Category: Note To Self

How to Rename Your MacBook

A zsh showing the login time, user name and host name

This is another blog entry in the #ReminderToSelf category.

I got a new MacBook an wanted to change its hast name since I find “Stephan’s Mac” not terribly inspiring.

Since joining the Oceanography department at the University of Bremen (years, nearly two decades ago), I find ocean names are the way to go. — Even more so since I started open water swimming not that long ago.

Here’s what I tried first:

  1. Set the name in the Mac’s system setting under “General” ➙ About:
    The Mac's system setting showing the name of the computer
  2. Set it in the “Sharing” part as well:
    
The Mac's 'Sharing' option to sewt the computer's network name

Interestingly, that didn’t seem to be enough, the command line prompt still showed the computer’s default name.

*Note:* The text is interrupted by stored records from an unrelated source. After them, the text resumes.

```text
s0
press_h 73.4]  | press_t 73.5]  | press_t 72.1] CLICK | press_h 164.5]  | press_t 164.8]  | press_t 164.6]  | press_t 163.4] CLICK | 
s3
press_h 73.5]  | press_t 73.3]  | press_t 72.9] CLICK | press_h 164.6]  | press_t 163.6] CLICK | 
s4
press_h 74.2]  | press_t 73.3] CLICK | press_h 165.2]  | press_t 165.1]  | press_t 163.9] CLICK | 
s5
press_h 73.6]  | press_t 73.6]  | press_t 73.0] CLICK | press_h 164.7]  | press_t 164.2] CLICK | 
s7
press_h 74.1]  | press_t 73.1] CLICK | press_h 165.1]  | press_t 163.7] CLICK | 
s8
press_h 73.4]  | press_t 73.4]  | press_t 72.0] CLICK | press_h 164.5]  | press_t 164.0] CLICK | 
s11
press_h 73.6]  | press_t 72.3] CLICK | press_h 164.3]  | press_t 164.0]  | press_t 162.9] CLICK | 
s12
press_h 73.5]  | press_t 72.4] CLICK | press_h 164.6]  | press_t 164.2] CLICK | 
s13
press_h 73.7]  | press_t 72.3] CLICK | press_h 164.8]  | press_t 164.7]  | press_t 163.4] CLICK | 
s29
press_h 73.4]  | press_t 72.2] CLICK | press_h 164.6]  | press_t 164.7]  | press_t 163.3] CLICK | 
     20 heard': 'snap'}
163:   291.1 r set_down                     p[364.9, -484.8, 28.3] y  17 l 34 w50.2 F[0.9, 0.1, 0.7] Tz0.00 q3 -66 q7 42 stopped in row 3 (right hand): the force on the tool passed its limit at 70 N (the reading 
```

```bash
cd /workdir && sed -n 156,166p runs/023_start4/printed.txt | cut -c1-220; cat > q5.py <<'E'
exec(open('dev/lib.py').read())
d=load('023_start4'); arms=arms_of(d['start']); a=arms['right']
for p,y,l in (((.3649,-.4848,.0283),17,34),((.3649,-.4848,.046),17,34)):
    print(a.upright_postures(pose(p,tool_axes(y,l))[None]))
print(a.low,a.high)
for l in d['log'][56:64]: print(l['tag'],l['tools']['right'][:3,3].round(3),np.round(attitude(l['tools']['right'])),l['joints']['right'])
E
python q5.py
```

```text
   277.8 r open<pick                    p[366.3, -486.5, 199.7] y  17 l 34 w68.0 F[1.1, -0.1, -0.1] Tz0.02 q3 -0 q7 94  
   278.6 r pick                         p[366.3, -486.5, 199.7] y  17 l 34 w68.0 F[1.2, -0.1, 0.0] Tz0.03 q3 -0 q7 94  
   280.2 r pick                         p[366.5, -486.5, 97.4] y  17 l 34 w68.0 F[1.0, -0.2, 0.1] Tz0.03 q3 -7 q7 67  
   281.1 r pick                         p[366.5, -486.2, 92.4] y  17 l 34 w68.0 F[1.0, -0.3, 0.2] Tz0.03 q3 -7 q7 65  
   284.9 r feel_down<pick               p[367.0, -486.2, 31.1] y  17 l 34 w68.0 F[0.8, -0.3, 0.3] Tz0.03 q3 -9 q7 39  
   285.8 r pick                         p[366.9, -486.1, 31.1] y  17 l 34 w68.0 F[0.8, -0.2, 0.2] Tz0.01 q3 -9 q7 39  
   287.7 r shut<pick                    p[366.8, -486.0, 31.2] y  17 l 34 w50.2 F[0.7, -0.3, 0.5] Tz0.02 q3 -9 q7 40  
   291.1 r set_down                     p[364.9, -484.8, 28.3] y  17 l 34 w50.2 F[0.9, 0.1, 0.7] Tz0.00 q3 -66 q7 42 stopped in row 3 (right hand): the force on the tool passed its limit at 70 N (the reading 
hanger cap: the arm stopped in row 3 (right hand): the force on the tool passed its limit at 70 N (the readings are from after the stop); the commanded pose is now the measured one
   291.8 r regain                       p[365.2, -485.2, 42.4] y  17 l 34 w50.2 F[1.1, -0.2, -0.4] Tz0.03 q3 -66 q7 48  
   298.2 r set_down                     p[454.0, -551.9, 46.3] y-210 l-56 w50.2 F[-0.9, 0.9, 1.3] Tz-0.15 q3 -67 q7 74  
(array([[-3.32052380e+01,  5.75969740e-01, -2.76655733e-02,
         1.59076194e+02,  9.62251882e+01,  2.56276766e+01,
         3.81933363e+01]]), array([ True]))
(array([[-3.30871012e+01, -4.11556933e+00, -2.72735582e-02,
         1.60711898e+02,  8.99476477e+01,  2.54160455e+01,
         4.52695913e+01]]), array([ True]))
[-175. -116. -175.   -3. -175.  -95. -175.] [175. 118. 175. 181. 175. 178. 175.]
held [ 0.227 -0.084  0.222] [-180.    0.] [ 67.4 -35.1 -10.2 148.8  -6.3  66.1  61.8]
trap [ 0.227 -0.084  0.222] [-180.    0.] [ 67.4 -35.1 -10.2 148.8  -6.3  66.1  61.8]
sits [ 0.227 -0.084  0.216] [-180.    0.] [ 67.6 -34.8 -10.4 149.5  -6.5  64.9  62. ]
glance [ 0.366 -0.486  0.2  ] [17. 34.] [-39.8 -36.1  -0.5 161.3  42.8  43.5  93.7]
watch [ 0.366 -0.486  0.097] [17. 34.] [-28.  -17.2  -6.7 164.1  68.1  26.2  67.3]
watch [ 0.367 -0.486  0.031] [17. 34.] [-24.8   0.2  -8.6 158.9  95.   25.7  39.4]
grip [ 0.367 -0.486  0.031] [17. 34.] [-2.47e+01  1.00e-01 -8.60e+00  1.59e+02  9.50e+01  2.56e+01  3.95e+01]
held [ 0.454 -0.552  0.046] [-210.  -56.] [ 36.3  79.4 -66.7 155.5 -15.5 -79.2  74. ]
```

However, there’s a command line tool that allows setting these kinds of information `scutil’:

> scutil --get HostName
atlantic
> scutil --get ComputerName
atlantic
> scutil --get HostName
atlantic

This command can also set these names by using --set instead of --get.

Adressing a node in XML

This is another note to my future self. For a project, I wanted to address a given XML node of which I knew the name with something that resembled a path in a folder structure.

Let’s say the XML file in question is this completely contrived example in a file called ‘file.xml’:

<project>
  <test>
    <configuration>
      <url>
        http://example.com/test-system/
      </url>
      <parameters>
        <some_parameter>0</some_parameter>
        <another_parameter>1</another_parameter>
        <token>some_token_or_other</token>
        <answer>fortytwo</answer>
      </parameters>
    </configuration>
  </test>
</project>

I needed to reference a node in this file in a format like a path in the directory structure, I.e. like ‘~/tmp/somefile.txt’ for a file ‘somefile.txt’ inside ‘tmp’ in the user’s home directory.

Surprisingly, the IDEs and editors I was using displayed this information, but I couldn’t find a way to copy this to the clipboard.

I reverted to my go-to tool: Ruby (and the Nokogiri Ruby gem). In a Pry session, I only needed these steps:

  1. Load & parse the XML file
  2. Find the node name I was looking for
  3. Get its parent node (and its parent elements…)
  4. Insert the node’s name at the beginning of the list
  5. Combine it into a String

Here’s the abbreviated Pry session:

> pry -r nokogiri
[1] pry(main)> d = Nokogiri::XML(File.open("file.xml"))
=> #(Document:0x140 {
  name = "document",
  --- 8< --- lines were cut out here --- 8< ---
[2] pry(main)> n = d.search('answer').first
=> #(Element:0x1f4 { name = "answer", children = [ #(Text "fortytwo")] })
[3] pry(main)> n.ancestors.map(&:name).unshift(n.name).reverse.join('/')
=> "document/project/test/configuration/parameters/answer"

Reloading CSS in a Rails app automatically

Another installment of a #NoteToSelf.

To illustrate the topic of a workshop I’m preparing, I wrote a small Rails (7.1.1) app that uses Tailwind CSS.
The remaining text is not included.